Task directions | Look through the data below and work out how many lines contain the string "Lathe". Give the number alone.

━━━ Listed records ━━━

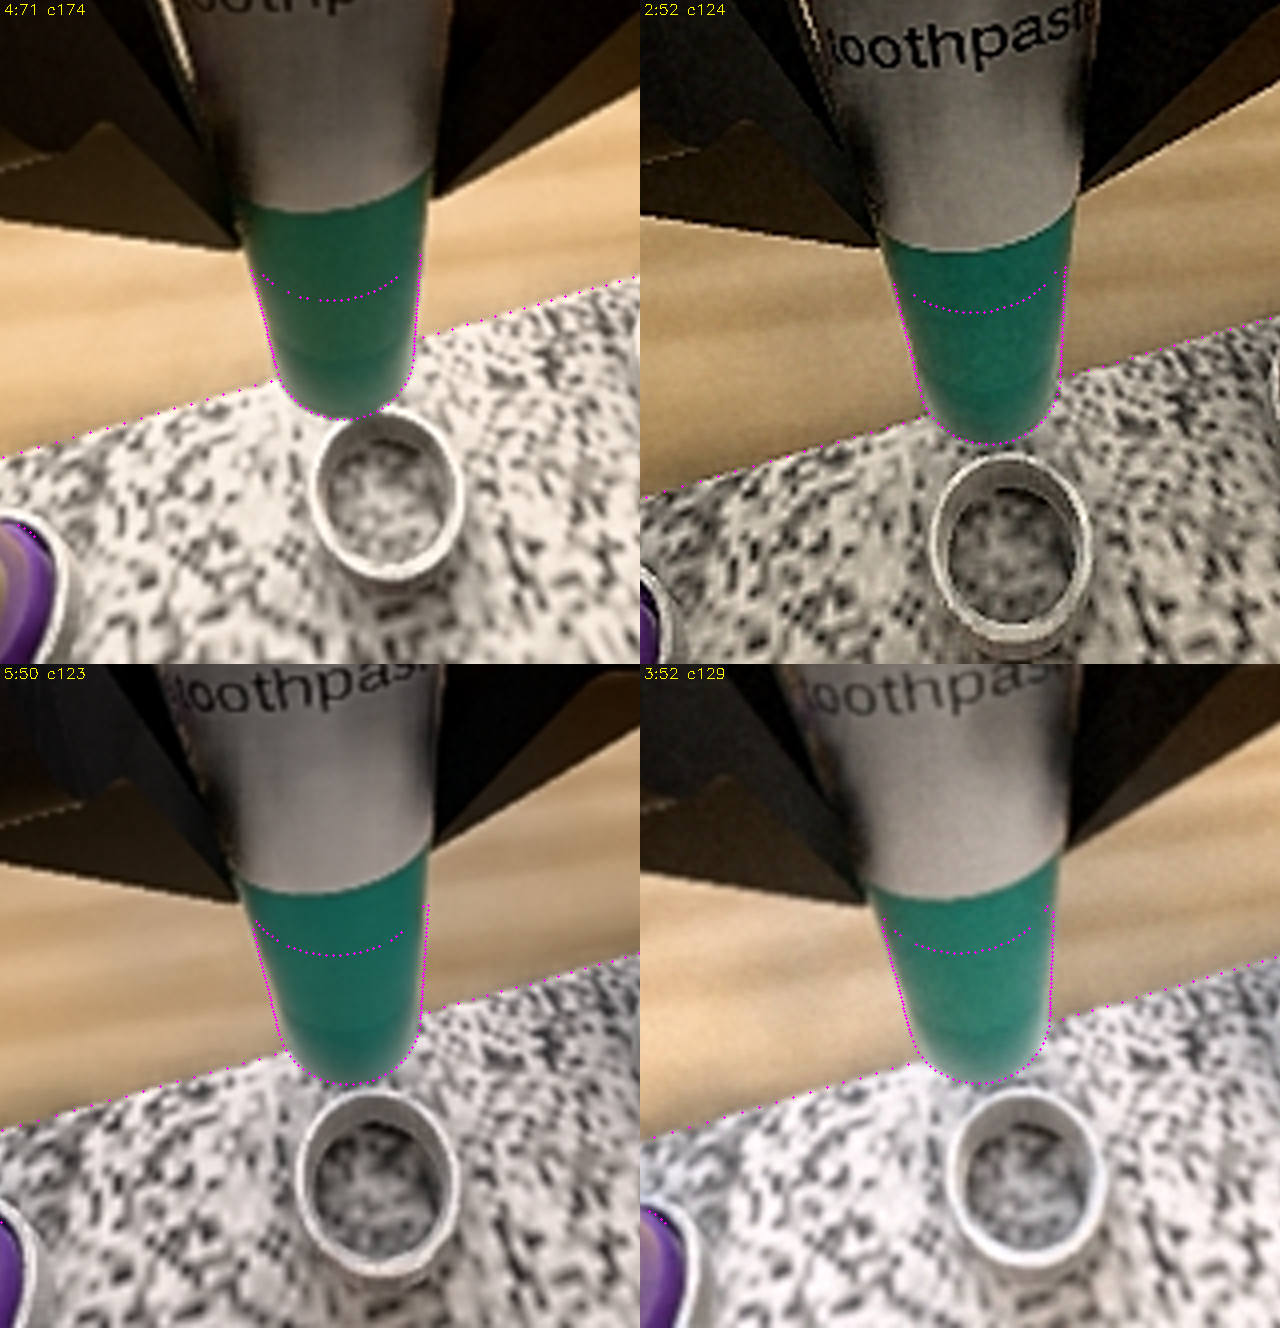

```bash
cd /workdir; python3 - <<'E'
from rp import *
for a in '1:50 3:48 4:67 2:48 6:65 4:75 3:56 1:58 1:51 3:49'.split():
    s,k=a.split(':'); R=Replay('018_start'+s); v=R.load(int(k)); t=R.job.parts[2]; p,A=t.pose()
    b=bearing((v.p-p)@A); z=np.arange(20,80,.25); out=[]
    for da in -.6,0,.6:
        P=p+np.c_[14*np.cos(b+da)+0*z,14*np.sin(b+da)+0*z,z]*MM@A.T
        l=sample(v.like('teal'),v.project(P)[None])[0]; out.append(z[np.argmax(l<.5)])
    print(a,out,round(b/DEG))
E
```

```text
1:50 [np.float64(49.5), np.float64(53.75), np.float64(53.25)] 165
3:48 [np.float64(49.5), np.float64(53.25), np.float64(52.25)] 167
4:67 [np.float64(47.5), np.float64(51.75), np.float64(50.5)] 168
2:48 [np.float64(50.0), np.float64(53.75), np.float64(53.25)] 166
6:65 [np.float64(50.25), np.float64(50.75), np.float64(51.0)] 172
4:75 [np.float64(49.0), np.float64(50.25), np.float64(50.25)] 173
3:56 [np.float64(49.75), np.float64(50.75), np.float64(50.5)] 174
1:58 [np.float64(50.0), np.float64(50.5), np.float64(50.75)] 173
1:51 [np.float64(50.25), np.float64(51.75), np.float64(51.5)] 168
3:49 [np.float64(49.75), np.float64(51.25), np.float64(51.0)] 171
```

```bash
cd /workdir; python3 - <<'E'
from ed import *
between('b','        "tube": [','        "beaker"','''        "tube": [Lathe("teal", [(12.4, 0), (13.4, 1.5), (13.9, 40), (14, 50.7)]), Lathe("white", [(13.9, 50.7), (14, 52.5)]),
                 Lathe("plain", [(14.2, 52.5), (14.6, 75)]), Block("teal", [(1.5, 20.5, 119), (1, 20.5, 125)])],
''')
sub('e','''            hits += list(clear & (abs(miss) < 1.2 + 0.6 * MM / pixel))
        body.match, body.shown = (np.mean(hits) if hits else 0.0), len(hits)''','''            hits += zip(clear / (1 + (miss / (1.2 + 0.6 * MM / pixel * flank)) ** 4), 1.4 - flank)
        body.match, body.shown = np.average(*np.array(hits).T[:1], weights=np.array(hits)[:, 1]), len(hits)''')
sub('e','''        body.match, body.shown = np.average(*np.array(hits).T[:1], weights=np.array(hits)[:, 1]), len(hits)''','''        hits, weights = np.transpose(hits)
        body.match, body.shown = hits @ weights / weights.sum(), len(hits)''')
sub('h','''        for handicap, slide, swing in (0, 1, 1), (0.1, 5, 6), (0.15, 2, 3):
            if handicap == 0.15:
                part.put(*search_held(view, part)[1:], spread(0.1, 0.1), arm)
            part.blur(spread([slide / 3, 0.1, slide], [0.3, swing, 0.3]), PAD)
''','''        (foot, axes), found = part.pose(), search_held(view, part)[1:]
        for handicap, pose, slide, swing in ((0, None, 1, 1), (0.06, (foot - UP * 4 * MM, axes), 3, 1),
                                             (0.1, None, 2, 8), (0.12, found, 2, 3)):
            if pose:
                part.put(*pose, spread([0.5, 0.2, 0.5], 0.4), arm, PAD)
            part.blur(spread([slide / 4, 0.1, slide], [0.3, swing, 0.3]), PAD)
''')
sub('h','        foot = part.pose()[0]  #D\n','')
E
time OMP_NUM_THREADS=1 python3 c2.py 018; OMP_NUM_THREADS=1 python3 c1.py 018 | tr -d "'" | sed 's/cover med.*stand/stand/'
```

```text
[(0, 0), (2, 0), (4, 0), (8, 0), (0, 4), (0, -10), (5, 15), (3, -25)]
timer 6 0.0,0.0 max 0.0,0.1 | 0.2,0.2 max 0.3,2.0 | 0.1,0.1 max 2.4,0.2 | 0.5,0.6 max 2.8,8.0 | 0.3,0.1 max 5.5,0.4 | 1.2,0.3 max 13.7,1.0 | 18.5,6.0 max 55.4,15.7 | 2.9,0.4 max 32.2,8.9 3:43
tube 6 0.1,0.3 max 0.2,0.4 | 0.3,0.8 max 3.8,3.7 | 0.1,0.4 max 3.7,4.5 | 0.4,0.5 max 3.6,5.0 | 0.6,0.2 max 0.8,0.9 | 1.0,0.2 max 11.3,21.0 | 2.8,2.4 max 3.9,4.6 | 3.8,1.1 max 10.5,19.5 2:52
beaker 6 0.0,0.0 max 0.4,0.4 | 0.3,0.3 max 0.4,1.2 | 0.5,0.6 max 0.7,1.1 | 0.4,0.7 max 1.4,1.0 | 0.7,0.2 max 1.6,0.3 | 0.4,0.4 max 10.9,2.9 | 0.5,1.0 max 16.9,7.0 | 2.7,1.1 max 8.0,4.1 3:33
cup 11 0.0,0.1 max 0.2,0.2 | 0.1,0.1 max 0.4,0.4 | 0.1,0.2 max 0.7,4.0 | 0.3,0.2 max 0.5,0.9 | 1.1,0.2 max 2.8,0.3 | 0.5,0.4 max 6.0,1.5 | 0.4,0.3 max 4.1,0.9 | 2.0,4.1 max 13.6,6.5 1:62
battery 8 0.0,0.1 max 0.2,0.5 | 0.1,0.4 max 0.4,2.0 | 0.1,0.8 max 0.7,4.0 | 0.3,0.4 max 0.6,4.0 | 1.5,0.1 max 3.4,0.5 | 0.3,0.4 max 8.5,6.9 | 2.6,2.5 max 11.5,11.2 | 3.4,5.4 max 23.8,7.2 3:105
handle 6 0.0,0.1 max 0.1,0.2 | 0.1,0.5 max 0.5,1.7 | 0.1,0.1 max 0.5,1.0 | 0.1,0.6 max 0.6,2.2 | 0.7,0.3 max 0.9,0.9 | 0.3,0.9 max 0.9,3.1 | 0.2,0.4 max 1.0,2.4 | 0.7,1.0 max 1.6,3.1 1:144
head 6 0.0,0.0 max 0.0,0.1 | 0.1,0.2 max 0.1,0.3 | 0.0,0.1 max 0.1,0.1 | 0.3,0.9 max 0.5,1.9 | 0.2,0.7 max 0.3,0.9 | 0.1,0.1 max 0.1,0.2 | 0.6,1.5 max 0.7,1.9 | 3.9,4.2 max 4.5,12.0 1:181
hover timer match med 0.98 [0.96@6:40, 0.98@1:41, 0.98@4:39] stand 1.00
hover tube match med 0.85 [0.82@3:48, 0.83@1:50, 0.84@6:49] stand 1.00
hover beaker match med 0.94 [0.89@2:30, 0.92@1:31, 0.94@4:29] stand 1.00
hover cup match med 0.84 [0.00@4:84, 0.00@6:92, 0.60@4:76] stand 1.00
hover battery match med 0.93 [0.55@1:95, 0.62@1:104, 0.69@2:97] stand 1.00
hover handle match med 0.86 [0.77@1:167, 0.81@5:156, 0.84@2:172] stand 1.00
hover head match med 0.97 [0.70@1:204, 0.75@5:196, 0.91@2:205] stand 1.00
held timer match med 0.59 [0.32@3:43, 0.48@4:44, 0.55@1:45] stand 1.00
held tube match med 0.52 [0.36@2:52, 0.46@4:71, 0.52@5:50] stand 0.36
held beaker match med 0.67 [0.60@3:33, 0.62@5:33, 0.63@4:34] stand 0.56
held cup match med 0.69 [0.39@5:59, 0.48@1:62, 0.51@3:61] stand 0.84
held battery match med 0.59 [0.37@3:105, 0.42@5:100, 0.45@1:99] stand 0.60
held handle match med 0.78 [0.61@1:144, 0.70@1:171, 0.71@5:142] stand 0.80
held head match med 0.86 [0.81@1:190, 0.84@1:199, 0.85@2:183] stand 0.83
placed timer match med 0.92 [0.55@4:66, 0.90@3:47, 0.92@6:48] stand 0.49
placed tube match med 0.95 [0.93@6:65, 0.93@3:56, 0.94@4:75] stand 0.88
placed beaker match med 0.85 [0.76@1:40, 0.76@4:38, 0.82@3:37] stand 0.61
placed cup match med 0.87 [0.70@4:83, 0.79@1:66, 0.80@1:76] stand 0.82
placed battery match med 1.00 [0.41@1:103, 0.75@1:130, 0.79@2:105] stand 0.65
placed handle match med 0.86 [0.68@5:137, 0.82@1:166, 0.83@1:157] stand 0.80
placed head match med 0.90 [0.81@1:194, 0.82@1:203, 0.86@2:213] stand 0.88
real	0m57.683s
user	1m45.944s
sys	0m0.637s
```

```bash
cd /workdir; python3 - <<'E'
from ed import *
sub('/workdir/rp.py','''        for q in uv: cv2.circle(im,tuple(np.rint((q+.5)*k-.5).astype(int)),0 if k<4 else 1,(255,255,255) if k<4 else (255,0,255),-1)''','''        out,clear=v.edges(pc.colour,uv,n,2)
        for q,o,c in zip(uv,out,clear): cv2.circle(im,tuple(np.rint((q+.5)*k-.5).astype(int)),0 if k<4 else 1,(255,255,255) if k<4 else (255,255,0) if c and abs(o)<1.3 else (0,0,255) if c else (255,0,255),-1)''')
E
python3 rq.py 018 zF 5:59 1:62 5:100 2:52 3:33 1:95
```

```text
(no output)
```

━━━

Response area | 2